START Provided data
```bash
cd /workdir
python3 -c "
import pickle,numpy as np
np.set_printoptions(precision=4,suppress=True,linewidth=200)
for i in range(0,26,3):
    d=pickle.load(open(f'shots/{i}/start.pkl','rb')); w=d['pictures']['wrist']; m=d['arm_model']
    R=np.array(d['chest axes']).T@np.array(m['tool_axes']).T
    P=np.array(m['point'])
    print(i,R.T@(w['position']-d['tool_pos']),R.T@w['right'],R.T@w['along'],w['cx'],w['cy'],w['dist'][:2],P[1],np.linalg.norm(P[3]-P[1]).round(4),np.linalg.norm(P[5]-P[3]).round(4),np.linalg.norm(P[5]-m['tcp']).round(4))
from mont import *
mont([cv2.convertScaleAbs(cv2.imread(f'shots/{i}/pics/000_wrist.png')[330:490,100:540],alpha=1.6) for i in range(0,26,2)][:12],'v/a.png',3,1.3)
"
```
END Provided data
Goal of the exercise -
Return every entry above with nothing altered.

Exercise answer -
```bash
cd /workdir
python3 -c "
import pickle,numpy as np
np.set_printoptions(precision=4,suppress=True,linewidth=200)
for i in range(0,26,3):
    d=pickle.load(open(f'shots/{i}/start.pkl','rb')); w=d['pictures']['wrist']; m=d['arm_model']
    R=np.array(d['chest axes']).T@np.array(m['tool_axes']).T
    P=np.array(m['point'])
    print(i,R.T@(w['position']-d['tool_pos']),R.T@w['right'],R.T@w['along'],w['cx'],w['cy'],w['dist'][:2],P[1],np.linalg.norm(P[3]-P[1]).round(4),np.linalg.norm(P[5]-P[3]).round(4),np.linalg.norm(P[5]-m['tcp']).round(4))
from mont import *
mont([cv2.convertScaleAbs(cv2.imread(f'shots/{i}/pics/000_wrist.png')[330:490,100:540],alpha=1.6) for i in range(0,26,2)][:12],'v/a.png',3,1.3)
"
```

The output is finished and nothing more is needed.